La Nueva España

La Nueva España

Contenido exclusivo para suscriptores digitales

Vita brevis

Del anacronismo barroco al romanticismo regionalista

Los orígenes de las procesiones de Semana Santa y de la exaltación del terruño con la llegada de la Pascua

La Semana Santa ha concluido. Se han terminado los ayunos de potaje de cuaresma y de torrijas. Ya no hay más estaciones de penitencia, que son los desfiles procesionales. En nuestra antigua legislación había una expresión muy descriptiva para definir a las manifestaciones, que las describía como reuniones que circulan por la calle. De un modo parecido podríamos definir a las procesiones como autos sacramentales o representaciones teatrales de la Pasión de Cristo que discurren por las calles. Todo empezó cuando se enseñaban los misterios teológicos al pueblo analfabeto a través de las pinturas, las esculturas y el teatro religioso. Estamos en la época del barroco, aquí en España conocida como el Siglo de Oro y no sólo por sus escritores.

En aquellos tiempos hacía un frío que te cagas, que los modernos científicos han venido en llamar la Pequeña Edad de Hielo de la Tierra, cuando los ciudadanos londinenses podían patinar en el Támesis y los aguerridos holandeses por sus canales. Ahí están los cuadros de sus coetáneos que lo retrataron fielmente. No es de extrañar que con un clima tan adverso las gentes anduvieran preocupadas por sus culpas y pecados, por los castigos y por el fuego eterno. Por causa de esas preocupaciones nació la Reforma protestante y, seguidamente, la Contrarreforma católica, de donde nacen los ayunos de cuaresma, las penitencias y las procesiones. Por supuesto, también el arte barroco, para explicar al pueblo ágrafo los misterios insondables de la religión.

No hay nada más representativo de esa época que los desfiles procesionales, con los que transitan por las calles los penitentes encapuchados.
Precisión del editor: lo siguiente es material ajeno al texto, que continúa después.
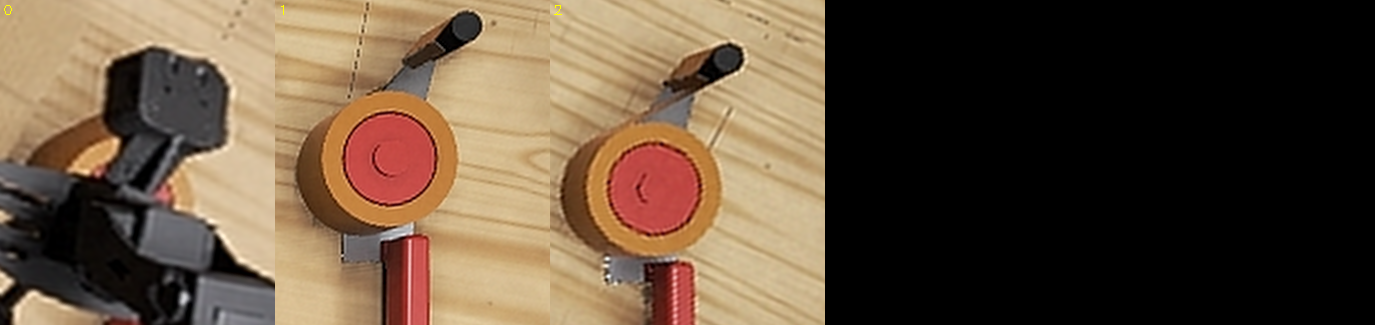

Tomaron el atuendo de los condenados por la Inquisición, que eran paseados por las calles para escarnio de la chusma por su herejía. Pero, a diferencia de los ajusticiados por el Santo Oficio, los penitentes procesionales de los gremios iban con el rostro oculto, para no hacer alarde de su pública contrición.

Las imágenes que mostraban pedagógicamente al pueblo ignorante eran de un realismo asombroso, que los imagineros disputaban en cuál de ellos las tallaba con más realismo. Pero, por acercarse más al común, las portaban en tronos repujados de plata u oro, rodeadas de hachones y sobre lechos de flores, para mostrar su poder, superior al de los reyes de la tierra.

Por la misma razón, sacaban a las vírgenes, a los cristos y a los santos revestidos de encajes y de terciopelos bordados en oro, en una comparación anacrónica con las princesas del Siglo de Oro y con los cardenales tridentinos. Aún hoy siguen siendo éstas las señas de identidad de los desfiles procesionales de la Semana Santa española, con su anacronismo barroco.

Pero todo ello quedó atrás, que ya estamos en la Pascua de Resurrección. Quedan resquicios de esta celebración religiosa y barroca, pero generalmente esta festividad ha sido apropiada por la burguesía triunfante en el siglo XIX, con su romántica visión del mundo, justamente cuando la Pequeña Edad del Hielo tocaba a su fin. Con un clima ya más cálido, los burgueses urbanos añoran idealmente el terruño campesino, con el verdor de sus prados y el olor de la manzana. Surgen así los nacionalismos y los regionalismos de campanario y de anteiglesia. Con ellos y precisamente en este día de Pascua se comienza a festejar la resurrección de la aldea perdida, del terruño abandonado, del idioma o del dialecto olvidado o postergado. Surge de esta forma el romanticismo nacionalista o, cuando menos regionalista.

En eso estamos aún, que en el País Vasco celebran como día de su comunidad el de la Pascua de Resurrección, entre primitivos irrintxis y a toque de txalaparta, que es como un tantán vascongado. Aquí, en Avilés, un grupo de románticos inventó la fiesta de El Bollo, con sus reinas y reininas, sus carrozas engalanadas y su bollo mantecado, acompañado con una botella de vino blanco de la Nava, para tener una mejor acidez de estómago. Es la resurrección urbana de la casería derruida, de la ería llena de rastrojos, de la pumarada seca, a golpe de gaita y tambor. Feliz fiesta de El Bollo.